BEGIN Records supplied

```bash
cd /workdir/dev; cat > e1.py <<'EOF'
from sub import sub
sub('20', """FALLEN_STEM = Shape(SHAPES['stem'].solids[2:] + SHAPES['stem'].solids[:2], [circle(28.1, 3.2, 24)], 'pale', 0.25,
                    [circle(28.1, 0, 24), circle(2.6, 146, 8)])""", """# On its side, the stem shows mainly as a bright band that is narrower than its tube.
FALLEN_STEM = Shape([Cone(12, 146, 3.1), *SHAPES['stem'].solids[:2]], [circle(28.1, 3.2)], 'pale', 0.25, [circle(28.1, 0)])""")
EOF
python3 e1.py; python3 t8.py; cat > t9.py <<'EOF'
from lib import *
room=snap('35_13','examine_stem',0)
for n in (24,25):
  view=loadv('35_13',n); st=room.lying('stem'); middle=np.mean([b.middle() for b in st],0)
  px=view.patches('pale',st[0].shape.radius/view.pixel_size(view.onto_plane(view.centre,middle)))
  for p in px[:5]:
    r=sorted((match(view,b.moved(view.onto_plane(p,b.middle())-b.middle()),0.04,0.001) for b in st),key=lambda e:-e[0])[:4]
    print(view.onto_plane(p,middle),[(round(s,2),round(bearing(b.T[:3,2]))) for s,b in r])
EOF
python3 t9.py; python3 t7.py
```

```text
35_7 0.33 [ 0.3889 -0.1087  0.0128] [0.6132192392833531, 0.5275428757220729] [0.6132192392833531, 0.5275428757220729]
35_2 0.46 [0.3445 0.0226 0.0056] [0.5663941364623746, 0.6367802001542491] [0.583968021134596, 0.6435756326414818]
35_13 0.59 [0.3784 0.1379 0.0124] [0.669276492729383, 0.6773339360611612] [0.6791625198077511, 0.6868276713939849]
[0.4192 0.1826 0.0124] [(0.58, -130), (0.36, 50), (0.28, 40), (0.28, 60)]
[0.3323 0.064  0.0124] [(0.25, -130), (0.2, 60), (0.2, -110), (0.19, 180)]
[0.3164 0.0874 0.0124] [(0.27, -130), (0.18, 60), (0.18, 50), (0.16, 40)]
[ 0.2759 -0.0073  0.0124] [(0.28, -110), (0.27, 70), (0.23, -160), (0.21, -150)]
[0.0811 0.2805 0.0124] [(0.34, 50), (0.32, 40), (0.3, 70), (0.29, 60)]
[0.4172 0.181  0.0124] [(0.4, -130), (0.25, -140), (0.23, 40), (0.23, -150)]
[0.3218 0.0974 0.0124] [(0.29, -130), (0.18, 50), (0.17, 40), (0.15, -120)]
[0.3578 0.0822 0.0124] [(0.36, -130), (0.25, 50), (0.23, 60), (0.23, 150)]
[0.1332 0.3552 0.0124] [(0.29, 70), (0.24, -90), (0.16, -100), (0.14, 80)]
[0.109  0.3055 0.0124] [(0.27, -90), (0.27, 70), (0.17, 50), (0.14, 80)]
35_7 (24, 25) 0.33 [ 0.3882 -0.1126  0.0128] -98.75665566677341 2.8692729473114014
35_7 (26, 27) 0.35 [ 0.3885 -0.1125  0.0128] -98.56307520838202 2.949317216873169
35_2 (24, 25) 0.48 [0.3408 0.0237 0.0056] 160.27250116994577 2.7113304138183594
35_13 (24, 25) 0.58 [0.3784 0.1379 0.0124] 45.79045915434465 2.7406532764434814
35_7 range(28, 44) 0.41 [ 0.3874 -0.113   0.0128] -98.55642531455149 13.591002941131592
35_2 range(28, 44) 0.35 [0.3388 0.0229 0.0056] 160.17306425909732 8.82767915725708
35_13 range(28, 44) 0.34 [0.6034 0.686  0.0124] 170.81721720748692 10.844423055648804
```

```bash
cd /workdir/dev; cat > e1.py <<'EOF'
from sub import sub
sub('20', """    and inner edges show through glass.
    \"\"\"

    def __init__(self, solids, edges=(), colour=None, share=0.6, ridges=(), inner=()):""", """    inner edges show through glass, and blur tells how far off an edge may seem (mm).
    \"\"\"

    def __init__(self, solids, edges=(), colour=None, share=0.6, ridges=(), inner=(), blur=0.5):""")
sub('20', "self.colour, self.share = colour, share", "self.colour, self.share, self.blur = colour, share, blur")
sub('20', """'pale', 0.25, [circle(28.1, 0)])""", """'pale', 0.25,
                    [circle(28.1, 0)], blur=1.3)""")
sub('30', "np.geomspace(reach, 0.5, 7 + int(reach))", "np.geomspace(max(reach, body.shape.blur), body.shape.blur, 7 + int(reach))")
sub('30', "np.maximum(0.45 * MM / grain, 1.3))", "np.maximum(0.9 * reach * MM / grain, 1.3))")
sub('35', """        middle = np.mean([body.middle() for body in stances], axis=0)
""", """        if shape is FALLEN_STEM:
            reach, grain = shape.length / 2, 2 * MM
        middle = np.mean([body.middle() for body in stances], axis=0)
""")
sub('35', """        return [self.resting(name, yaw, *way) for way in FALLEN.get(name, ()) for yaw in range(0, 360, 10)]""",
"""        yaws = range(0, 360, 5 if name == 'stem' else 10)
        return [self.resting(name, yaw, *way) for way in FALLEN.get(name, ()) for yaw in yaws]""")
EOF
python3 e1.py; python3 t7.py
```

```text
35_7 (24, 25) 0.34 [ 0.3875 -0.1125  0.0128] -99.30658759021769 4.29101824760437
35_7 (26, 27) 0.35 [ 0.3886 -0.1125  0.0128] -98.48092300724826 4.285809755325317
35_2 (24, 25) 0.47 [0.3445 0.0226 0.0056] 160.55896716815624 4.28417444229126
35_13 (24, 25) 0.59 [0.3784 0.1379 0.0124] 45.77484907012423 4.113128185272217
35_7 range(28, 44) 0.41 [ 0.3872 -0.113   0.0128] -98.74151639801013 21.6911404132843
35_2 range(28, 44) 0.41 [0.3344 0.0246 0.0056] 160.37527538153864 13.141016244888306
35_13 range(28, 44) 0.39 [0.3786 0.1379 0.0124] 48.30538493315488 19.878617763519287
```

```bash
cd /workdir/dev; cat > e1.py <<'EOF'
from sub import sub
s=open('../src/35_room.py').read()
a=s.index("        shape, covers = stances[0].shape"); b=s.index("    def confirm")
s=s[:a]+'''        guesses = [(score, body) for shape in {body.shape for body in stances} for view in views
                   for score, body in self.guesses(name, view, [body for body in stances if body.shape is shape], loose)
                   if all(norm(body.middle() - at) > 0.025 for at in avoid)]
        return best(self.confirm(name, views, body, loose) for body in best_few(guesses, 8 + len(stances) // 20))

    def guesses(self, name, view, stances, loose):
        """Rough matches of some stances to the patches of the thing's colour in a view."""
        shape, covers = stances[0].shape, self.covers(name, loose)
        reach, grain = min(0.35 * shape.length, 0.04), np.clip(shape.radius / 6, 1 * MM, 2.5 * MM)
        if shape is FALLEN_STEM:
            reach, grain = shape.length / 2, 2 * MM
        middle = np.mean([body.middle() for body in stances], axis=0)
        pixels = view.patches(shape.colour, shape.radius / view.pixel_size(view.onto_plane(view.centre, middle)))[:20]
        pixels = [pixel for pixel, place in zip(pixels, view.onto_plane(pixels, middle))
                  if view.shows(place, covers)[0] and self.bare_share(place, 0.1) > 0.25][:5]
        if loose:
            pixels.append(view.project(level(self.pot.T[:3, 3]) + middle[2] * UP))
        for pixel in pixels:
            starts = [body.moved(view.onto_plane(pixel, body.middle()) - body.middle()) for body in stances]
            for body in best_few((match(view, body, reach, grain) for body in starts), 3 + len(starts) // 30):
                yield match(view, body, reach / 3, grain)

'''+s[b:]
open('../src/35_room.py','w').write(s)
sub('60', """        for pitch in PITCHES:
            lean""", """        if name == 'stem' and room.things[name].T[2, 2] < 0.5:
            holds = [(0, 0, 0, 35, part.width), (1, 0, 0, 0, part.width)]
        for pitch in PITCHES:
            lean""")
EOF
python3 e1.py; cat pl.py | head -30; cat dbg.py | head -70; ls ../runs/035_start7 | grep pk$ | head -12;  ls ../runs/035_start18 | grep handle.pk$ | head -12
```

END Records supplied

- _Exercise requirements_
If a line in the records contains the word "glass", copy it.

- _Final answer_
sub('20', """    and inner edges show through glass.
    def __init__(self, solids, edges=(), colour=None, share=0.6, ridges=(), inner=()):""", """    inner edges show through glass, and blur tells how far off an edge may seem (mm).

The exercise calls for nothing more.